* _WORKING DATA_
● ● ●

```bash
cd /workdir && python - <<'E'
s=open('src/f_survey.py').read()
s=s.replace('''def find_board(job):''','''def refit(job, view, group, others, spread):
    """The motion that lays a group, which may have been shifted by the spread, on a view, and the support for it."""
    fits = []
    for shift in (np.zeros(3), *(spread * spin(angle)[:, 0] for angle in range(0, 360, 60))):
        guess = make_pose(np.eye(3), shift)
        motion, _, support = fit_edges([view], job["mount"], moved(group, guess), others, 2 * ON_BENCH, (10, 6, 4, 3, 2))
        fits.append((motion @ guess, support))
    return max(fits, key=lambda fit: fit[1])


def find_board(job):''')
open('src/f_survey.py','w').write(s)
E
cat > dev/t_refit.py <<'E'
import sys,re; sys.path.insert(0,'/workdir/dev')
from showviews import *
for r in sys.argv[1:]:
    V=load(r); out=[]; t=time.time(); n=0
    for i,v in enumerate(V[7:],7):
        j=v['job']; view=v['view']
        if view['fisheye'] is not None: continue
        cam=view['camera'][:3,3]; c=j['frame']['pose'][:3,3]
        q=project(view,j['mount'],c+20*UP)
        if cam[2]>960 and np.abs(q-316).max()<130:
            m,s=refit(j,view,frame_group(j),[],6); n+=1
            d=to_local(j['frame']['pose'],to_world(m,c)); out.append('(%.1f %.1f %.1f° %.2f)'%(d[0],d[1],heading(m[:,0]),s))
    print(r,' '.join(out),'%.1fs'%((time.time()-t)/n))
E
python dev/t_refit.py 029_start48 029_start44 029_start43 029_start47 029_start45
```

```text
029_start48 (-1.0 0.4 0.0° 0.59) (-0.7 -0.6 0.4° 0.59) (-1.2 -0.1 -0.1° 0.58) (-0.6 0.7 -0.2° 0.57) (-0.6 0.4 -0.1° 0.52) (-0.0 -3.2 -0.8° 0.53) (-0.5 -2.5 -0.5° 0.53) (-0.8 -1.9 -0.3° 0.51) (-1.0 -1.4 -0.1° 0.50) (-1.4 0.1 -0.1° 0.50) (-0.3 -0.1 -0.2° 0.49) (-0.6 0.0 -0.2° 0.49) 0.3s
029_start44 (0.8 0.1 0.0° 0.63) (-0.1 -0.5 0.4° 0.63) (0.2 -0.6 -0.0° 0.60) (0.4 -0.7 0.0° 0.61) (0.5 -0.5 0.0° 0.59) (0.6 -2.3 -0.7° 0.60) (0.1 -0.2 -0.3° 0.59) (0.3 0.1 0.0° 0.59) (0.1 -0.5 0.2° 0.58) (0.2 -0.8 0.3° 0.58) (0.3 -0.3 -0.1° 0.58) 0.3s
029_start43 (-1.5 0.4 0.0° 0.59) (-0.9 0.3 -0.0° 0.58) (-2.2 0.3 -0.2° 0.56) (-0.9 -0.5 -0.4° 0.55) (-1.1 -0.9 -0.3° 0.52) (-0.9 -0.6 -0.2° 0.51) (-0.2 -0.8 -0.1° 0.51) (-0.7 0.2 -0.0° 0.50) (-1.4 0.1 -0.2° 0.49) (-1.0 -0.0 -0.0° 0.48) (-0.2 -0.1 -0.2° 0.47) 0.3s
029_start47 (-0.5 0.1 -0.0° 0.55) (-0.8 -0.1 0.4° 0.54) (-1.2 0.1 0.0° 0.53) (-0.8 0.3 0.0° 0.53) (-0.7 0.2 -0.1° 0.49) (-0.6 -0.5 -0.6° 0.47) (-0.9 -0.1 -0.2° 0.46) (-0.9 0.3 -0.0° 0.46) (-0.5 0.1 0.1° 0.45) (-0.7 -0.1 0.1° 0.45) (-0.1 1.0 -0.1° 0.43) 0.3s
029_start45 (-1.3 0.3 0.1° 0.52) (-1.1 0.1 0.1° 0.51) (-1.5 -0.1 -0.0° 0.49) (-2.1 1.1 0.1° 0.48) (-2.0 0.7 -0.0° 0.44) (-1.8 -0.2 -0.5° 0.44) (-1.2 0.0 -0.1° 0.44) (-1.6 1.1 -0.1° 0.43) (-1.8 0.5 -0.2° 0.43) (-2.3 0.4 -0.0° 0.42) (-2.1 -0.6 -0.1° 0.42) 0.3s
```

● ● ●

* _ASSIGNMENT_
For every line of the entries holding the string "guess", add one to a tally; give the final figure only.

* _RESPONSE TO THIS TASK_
3